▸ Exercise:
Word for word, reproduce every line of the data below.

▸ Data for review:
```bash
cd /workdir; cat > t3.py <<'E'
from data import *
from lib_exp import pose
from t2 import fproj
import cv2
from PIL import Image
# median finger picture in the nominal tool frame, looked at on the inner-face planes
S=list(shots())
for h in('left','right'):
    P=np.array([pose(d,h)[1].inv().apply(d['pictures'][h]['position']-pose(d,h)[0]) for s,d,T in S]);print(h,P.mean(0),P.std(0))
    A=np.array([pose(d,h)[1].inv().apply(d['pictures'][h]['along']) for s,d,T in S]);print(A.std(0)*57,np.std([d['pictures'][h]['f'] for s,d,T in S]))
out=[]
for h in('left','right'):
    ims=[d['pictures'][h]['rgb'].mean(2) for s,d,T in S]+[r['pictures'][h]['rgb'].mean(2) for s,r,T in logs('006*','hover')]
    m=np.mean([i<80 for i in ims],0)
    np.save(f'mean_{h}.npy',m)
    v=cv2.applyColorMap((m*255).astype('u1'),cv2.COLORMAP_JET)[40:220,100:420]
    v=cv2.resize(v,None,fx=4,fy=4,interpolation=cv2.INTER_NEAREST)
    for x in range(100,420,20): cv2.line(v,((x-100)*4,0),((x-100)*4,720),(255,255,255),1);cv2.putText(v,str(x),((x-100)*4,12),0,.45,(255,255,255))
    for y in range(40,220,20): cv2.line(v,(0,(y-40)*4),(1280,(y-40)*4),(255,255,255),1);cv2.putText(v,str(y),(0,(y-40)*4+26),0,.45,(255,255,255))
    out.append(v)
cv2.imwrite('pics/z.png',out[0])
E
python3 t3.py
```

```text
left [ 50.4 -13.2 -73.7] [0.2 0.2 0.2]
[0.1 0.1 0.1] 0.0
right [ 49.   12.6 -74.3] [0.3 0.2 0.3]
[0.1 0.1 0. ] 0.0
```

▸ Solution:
```bash
cd /workdir; cat > t3.py <<'E'
from data import *
from lib_exp import pose
from t2 import fproj
import cv2
from PIL import Image
# median finger picture in the nominal tool frame, looked at on the inner-face planes
S=list(shots())
for h in('left','right'):
    P=np.array([pose(d,h)[1].inv().apply(d['pictures'][h]['position']-pose(d,h)[0]) for s,d,T in S]);print(h,P.mean(0),P.std(0))
    A=np.array([pose(d,h)[1].inv().apply(d['pictures'][h]['along']) for s,d,T in S]);print(A.std(0)*57,np.std([d['pictures'][h]['f'] for s,d,T in S]))
out=[]
for h in('left','right'):
    ims=[d['pictures'][h]['rgb'].mean(2) for s,d,T in S]+[r['pictures'][h]['rgb'].mean(2) for s,r,T in logs('006*','hover')]
    m=np.mean([i<80 for i in ims],0)
    np.save(f'mean_{h}.npy',m)
    v=cv2.applyColorMap((m*255).astype('u1'),cv2.COLORMAP_JET)[40:220,100:420]
    v=cv2.resize(v,None,fx=4,fy=4,interpolation=cv2.INTER_NEAREST)
    for x in range(100,420,20): cv2.line(v,((x-100)*4,0),((x-100)*4,720),(255,255,255),1);cv2.putText(v,str(x),((x-100)*4,12),0,.45,(255,255,255))
    for y in range(40,220,20): cv2.line(v,(0,(y-40)*4),(1280,(y-40)*4),(255,255,255),1);cv2.putText(v,str(y),(0,(y-40)*4+26),0,.45,(255,255,255))
    out.append(v)
cv2.imwrite('pics/z.png',out[0])
E
python3 t3.py
```

```text
left [ 50.4 -13.2 -73.7] [0.2 0.2 0.2]
[0.1 0.1 0.1] 0.0
right [ 49.   12.6 -74.3] [0.3 0.2 0.3]
[0.1 0.1 0. ] 0.0
```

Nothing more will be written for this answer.